Prior to the Roman Empire most Mediterranean languages were written with word spaces, but that changed when the Greeks introduced vowels to the Phoenician alphabet. “The Romans were intoxicated by Greek culture,” says Saenger. “They wanted to have books that looked more Greek, so they developed scripts that looked vaguely more Greek and a page that looked Greek, without any spaces.” Reading at the time was done aloud, largely by Roman slaves; later that task fell to church priests.

Saenger pored over medieval parchments, trying to see when spaces between words began to appear. “There is no Latin word that unambiguously means ‘word,'” he says. “The vocabulary for the word only comes out of the Irish and Anglo-Saxon experience in the eighth century. Ireland was beyond the limits of the old empire–there was no indigenous Roman culture. Monks there found Latin to be a very strange language.” Those monks composed grammars for teaching Latin and transcribing ancient texts, and sometimes they scribbled remarks in their vernacular Celtic in the margins–the words separated in an irregular, informal fashion. They may also have followed the practice of separating words that they found in Syriac texts. At any rate, the first Latin texts in which Saenger found consistently separated words were written by Irish monks, and he believes the practice spread from Ireland to the rest of Europe.

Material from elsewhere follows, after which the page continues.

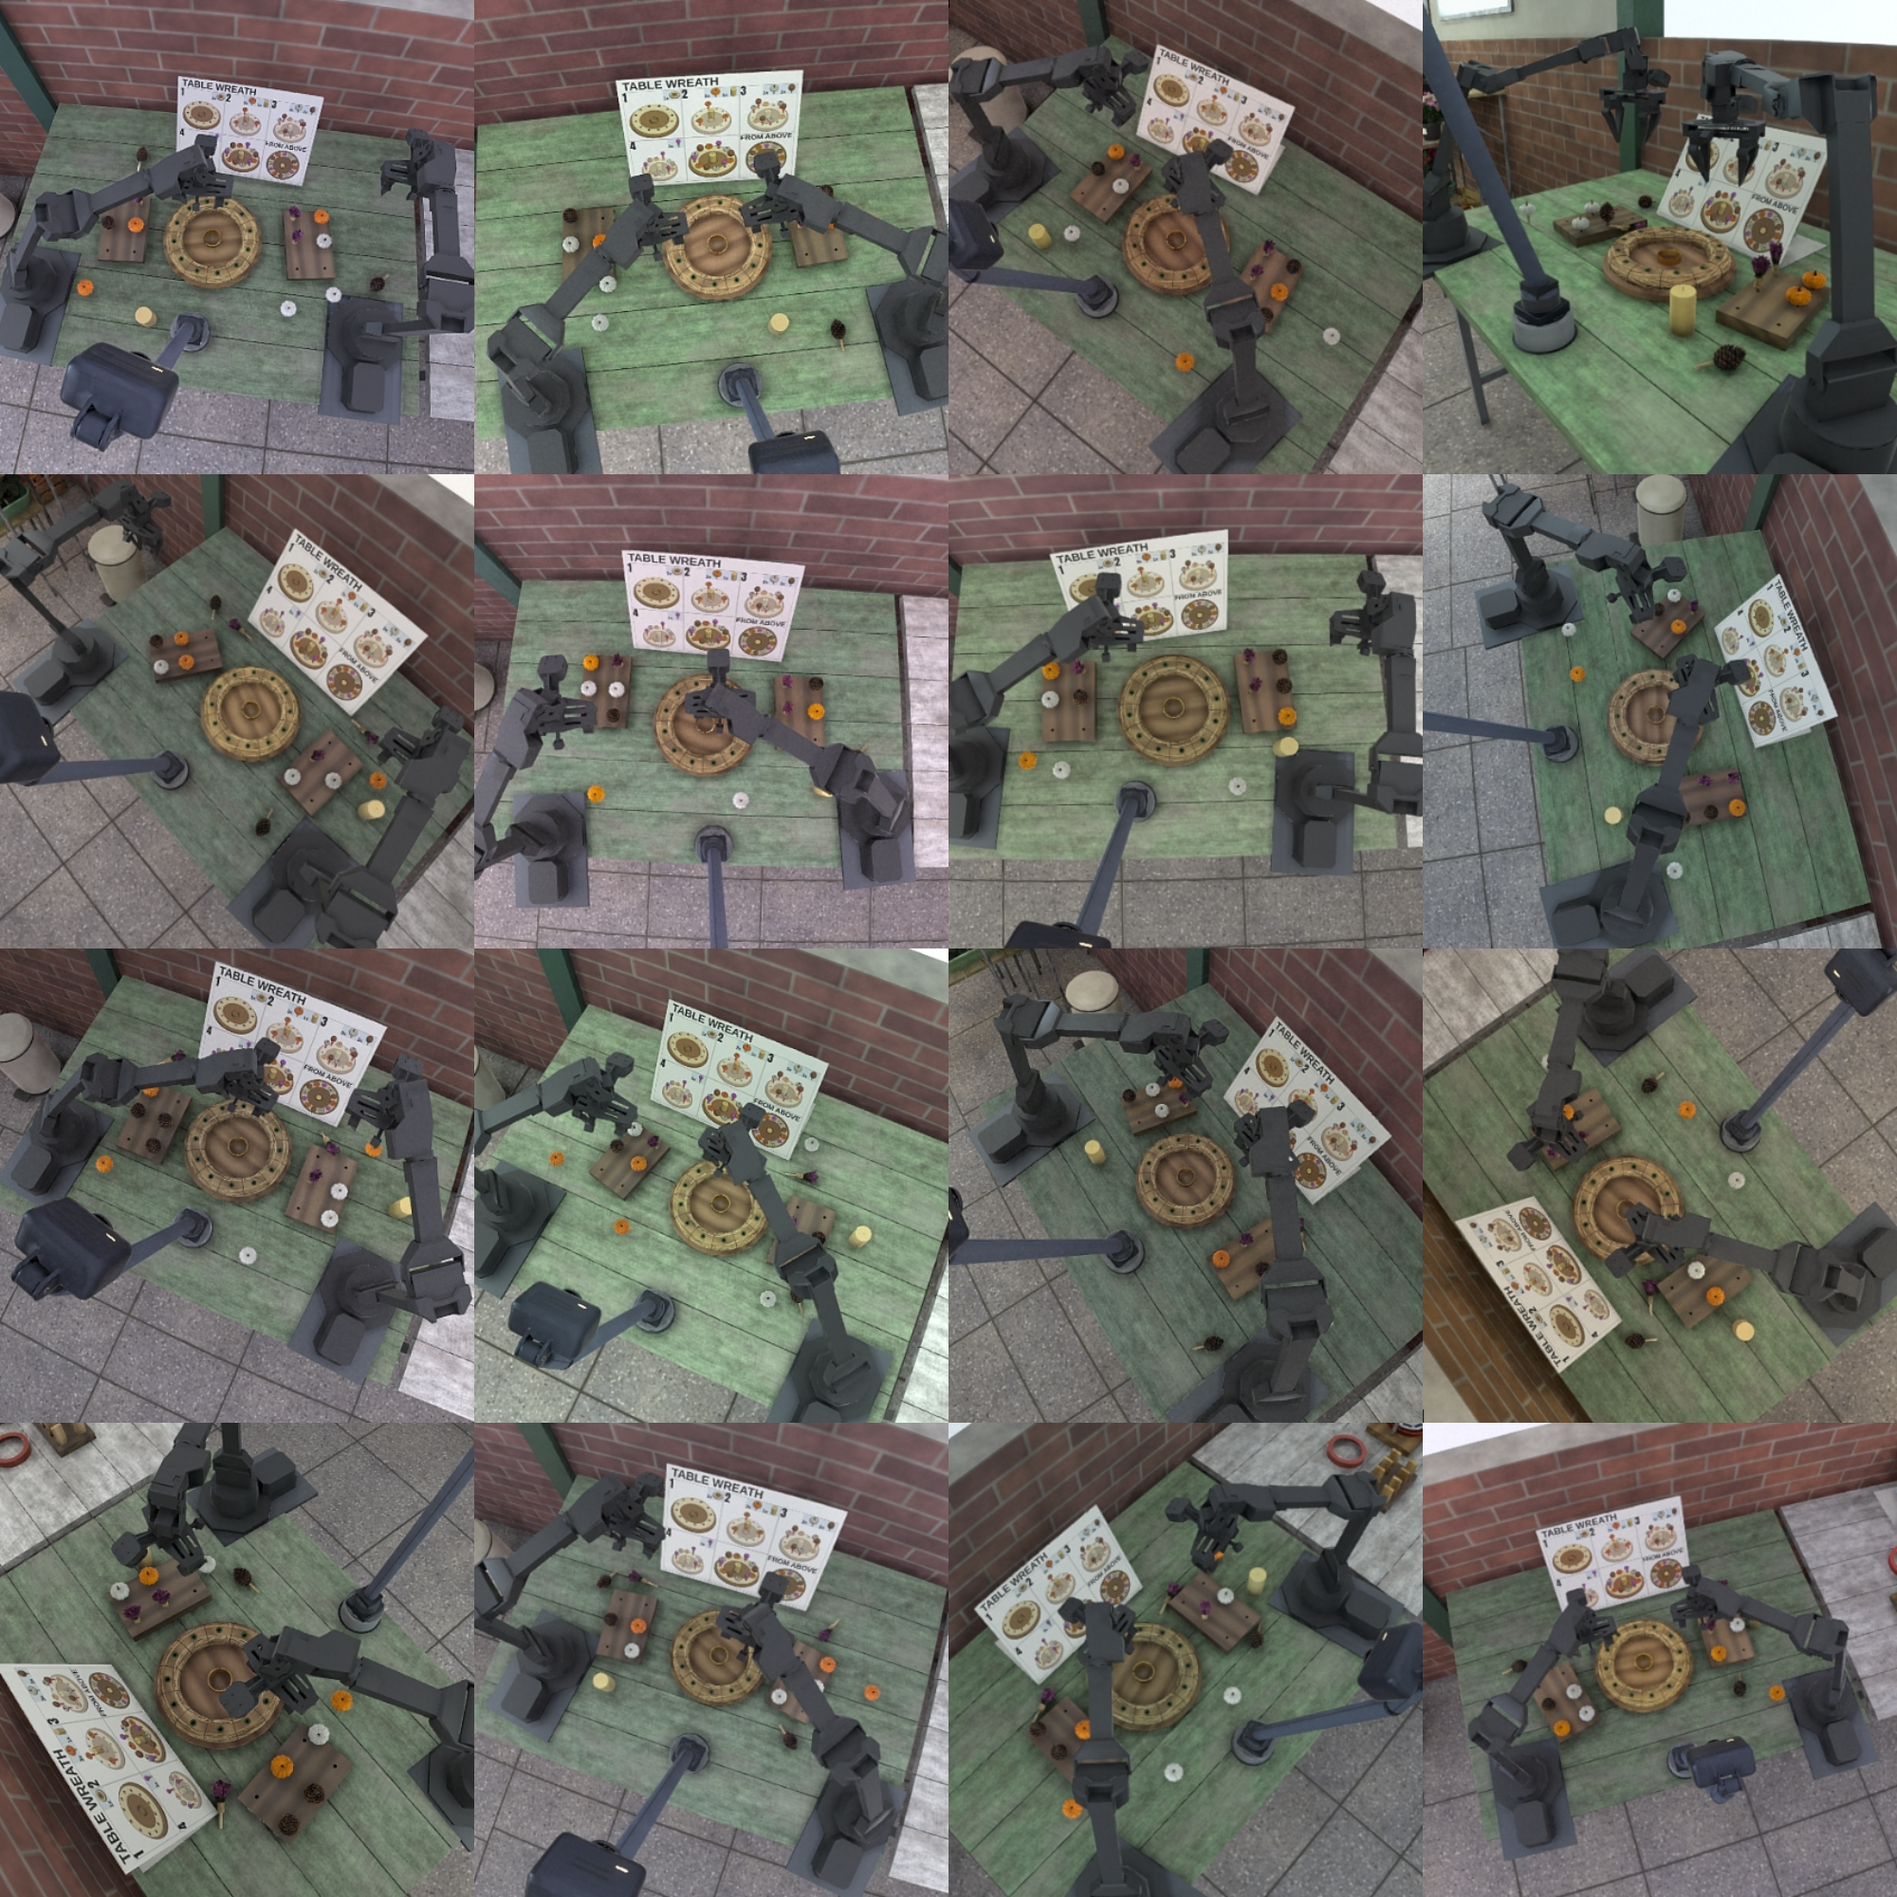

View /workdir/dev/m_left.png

Separating words with spaces made texts much easier to read, which allowed individuals to read silently and on their own. It also seems to have enabled authors to be less ambiguous, to express complexity better, to make subtler distinctions–and that permitted a blossoming of writing that went beyond the standard slavish copying of liturgy. Saenger says that scientific texts in Arabic began to be widely translated. Mathematical and musical notation advanced measurably. Calendars of holy days could be calculated faster. Reference books became feasible. By the 12th century there arose “the possibility of a new intimacy linking author, text, and reader.” And in the 13th, “an explosion in the quantity of logical writings.”

All this change also brought challenges to Christian orthodoxy. No longer could church specialists monopolize God’s word, because people could now have their own prayer books. Silent reading of these and other texts, Saenger argues, fostered the growth of a late-medieval individualism. “There’s no doubt that by the end of the Middle Ages, when reading had become private, the rigor of orthodoxy had become more imperiled, because there was private circulation of texts.” –Bill Stamets

Art accompanying story in printed newspaper (not available in this archive): book page; First century Greek manuscript photo Bill Stamets; Paul Saenger photo by Bill Stamets.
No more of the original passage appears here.